[VU SUR LE WEB] Les alertes se sont multipliées ces dernières années, face au risque élevé de suicide chez les internes en médecine. La maltraitance de ces étudiants, les situations de harcèlement qu’ils ou elles vivent à l’hôpital, font partie des causes identifiées de leur mal-être.
Une plainte pour harcèlement moral a été déposée au pénal par des internes contre leur chef de service, au CHU de Brest. Celle-ci a été jugée recevable, a annoncé l’un de leurs syndicats, l’InterSyndicale Nationale des Internes (ISNI), le 8 juin. Signe de la fin de l’omerta qui règne encore à l’hôpital ?
Le recours à la justice est l’un des leviers actionnés par les organisations représentant les étudiants en médecine, dans le but de prévenir les suicides. Dans une affaire concernant le CHU de Poitiers, l’an dernier, la plainte au pénal avait été classée sans suite.

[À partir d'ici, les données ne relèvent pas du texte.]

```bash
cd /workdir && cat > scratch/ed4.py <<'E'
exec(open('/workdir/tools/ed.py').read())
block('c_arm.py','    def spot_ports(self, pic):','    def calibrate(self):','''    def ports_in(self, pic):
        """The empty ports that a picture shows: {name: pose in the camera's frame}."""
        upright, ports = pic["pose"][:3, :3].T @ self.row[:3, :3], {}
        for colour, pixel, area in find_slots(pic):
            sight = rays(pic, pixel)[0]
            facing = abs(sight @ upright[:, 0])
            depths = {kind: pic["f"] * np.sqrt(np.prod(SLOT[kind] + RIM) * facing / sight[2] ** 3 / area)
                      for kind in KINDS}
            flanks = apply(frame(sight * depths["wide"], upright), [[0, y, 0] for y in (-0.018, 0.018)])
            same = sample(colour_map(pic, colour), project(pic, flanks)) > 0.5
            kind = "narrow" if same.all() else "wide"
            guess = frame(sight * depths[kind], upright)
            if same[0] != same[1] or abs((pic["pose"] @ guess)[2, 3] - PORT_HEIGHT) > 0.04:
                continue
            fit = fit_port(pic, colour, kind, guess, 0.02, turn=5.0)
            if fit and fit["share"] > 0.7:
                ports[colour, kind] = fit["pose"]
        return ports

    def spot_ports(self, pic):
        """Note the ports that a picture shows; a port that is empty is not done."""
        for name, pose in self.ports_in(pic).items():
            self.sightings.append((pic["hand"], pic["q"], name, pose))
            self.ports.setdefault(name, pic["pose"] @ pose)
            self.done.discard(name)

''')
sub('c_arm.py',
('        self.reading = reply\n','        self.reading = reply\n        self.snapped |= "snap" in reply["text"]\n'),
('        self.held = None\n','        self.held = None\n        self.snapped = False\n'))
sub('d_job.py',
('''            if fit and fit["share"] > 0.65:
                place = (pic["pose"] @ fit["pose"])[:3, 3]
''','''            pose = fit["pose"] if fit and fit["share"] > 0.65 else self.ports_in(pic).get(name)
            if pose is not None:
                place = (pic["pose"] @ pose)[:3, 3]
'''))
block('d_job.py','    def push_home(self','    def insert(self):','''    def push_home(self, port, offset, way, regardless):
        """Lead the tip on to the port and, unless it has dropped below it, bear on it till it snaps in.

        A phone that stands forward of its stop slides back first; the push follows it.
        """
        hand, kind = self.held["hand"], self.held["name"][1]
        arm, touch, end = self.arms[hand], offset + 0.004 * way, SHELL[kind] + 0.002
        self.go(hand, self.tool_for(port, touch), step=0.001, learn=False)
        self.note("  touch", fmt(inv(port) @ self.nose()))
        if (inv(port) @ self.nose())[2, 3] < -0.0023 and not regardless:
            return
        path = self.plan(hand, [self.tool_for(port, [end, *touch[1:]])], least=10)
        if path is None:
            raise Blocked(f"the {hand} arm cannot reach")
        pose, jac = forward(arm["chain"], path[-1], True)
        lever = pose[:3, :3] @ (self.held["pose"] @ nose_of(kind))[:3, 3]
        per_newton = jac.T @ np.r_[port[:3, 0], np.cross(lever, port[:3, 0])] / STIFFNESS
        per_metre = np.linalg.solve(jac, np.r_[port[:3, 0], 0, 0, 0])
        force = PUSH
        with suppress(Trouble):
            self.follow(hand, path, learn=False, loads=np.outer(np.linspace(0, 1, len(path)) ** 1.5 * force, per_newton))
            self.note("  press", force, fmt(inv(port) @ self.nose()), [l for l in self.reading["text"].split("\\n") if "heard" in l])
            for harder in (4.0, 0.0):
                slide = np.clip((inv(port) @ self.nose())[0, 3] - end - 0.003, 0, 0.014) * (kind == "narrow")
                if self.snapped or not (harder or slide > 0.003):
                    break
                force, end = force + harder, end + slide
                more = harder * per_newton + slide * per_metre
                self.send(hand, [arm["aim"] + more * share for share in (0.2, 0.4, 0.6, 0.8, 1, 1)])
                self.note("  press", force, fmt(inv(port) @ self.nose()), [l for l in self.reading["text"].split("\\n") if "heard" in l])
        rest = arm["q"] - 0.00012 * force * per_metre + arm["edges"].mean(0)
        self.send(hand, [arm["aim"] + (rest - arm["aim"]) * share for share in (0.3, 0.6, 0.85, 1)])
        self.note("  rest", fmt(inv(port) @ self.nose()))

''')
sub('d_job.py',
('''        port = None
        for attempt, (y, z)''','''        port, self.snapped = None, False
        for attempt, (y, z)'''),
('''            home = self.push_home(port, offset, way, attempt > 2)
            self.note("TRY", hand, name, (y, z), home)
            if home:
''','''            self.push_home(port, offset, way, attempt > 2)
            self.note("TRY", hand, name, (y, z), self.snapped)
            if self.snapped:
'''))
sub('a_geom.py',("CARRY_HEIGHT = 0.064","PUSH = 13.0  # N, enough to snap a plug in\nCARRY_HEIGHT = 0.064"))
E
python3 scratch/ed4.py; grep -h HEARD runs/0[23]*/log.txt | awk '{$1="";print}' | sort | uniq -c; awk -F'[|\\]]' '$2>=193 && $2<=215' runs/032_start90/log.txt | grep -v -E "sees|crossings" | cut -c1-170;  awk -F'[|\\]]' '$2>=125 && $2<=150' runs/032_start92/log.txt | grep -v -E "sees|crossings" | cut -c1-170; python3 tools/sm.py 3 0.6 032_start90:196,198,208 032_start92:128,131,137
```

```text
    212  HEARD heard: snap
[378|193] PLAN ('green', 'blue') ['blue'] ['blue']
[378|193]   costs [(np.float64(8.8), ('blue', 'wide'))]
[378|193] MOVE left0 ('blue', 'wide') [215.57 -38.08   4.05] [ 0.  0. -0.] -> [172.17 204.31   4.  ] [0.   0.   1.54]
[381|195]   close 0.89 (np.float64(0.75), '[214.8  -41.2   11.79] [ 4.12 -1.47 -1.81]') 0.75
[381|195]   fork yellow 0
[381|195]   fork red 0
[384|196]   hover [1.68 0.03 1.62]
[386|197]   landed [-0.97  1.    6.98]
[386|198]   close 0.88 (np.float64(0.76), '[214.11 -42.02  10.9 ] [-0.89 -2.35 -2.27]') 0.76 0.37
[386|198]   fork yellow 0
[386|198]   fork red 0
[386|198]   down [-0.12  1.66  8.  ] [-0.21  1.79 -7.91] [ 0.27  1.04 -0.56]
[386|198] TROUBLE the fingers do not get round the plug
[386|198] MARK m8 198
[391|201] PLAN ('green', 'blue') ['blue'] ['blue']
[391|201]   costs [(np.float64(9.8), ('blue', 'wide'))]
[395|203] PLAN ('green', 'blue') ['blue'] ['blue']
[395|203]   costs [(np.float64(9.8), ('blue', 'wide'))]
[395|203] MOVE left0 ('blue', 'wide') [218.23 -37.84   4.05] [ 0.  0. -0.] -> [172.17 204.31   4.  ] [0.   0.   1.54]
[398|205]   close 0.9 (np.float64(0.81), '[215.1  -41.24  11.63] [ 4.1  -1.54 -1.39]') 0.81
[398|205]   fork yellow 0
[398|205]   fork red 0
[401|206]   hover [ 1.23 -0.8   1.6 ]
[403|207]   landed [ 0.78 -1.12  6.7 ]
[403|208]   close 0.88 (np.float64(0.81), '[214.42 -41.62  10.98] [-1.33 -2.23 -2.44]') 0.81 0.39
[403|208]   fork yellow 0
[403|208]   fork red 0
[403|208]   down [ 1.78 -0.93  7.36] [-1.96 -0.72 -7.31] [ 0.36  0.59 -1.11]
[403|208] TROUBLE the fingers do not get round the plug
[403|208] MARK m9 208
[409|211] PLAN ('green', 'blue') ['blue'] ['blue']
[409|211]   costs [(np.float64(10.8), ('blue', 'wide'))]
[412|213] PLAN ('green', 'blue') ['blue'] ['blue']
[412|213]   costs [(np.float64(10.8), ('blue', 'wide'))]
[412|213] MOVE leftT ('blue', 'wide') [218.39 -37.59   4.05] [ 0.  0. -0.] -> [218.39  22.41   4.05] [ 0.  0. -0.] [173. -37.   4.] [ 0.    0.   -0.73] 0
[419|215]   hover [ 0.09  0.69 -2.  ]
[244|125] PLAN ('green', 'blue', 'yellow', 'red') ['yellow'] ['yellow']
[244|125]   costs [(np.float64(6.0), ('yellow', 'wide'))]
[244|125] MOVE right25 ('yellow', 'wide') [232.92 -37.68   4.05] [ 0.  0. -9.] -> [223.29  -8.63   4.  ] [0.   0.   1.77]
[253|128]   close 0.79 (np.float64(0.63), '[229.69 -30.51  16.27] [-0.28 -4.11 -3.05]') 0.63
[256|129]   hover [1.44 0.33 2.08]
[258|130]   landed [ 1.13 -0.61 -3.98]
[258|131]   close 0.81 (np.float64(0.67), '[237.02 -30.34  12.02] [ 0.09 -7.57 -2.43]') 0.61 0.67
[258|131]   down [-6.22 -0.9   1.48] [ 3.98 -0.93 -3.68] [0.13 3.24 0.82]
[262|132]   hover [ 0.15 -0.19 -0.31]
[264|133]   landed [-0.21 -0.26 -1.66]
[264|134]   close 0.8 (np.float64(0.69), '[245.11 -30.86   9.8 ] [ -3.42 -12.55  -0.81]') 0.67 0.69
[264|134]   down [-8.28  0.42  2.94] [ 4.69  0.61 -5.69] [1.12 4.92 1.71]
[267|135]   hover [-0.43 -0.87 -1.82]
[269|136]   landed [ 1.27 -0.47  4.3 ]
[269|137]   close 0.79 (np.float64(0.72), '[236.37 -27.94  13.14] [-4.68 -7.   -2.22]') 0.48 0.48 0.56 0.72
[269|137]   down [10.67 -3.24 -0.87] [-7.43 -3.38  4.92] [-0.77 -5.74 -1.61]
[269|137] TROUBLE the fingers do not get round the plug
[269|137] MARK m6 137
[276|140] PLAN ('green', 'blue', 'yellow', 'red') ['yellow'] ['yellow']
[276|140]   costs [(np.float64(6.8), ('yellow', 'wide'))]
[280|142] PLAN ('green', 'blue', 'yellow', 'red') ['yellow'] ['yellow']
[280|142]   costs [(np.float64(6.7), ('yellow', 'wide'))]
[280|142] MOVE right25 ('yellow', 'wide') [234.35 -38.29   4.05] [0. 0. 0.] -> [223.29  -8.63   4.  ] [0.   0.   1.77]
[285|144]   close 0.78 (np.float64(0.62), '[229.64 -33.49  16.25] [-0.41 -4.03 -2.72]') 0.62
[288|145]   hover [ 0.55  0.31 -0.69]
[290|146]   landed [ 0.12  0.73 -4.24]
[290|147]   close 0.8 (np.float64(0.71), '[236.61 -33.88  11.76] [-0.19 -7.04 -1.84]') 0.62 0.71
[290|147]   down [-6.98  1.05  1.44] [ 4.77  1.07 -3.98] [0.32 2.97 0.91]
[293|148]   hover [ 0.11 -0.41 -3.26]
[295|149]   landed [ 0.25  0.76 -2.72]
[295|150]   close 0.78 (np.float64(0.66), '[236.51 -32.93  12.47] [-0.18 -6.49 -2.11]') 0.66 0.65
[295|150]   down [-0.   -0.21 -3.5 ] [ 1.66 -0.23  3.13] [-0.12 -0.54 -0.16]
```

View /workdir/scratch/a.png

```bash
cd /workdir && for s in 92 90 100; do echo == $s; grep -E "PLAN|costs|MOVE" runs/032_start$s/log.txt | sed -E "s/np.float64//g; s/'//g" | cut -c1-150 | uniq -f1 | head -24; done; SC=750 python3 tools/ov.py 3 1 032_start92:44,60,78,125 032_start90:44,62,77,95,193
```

C’est pourquoi l’ouverture d’une enquête, cette fois, marque un tournant.
Ils sont 16 plaignants, internes ou ex-internes, à avoir déposé plainte contre le chef du service anesthésie réanimation, le 4 novembre 2022. Le professeur des universités et praticien hospitalier (PU-PH) a été suspendu par l’établissement le 2 février, à titre définitif.
Des élus se sont également saisis du sujet de la santé mentale des futurs médecins. Ainsi, le sénateur Yves Détraigne a déposé une question écrite portant sur le “suicide des étudiants en médecine”. “Beaucoup de professionnels dénoncent une formation médicale qui, en France, reposerait sur une violence institutionnalisée“, souligne-t-il.
Dans sa réponse du 12 janvier, le ministre de la Santé écrit : “En [2021], les deux ministres [de l’Enseignement supérieur, de la Santé] ont annoncé une politique de « tolérance zéro » et « d’engagement total » face à la maltraitance et au harcèlement des étudiants en santé. Des dispositifs d’aides à la gestion des situations critiques d’étudiants en santé ont été mis en place aux niveaux local, puis régional et national (par le biais notamment de la médiation)”. Un peu plus loin, il écrit : “Les maîtres de stage universitaire, qui accueillent des étudiants de 2ème et 3ème cycle de médecine, sont désormais formés au repérage des situations à risques psychosociaux et de violences sexistes et sexuelles.”
Les violences rapportées par les étudiantes et les étudiants sont souvent psychologiques, à commencer par les humiliations en public. Elles sont aussi physiques ou sexuelles, comme le montre l’enquête réalisée pour une thèse conjointe de médecine générale, publiée en 2020. L’une des auteures, Amélie Jouault, par ailleurs membre de l’association Pour une M.E.U.F (Pour une médecine engagée et féministe), donne des pistes de prévention au micro de Géraldine Grenet, du podcast Les Femmes sages.
- Ecouter Amélie Jouault sur le “sexisme et les violences dans les études de médecine”, sur la plate-forme Ausha
La “culture de la violence” à l’hôpital, pour reprendre les mots utilisés dans cette thèse, est précisément au centre d’un procès qui se tient actuellement devant le tribunal correctionnel de Paris, jusqu’au 7 juillet. En 2015, un cardiologue s’était suicidé depuis son bureau à l’Hôpital européen Georges Pompidou (HEGP). Le tribunal examine les accusations de harcèlement moral portées contre l’Assistance publique hôpitaux de Paris (APHP), l’ancienne directrice de l’hôpital Pompidou et trois professeurs de médecine de cet établissement.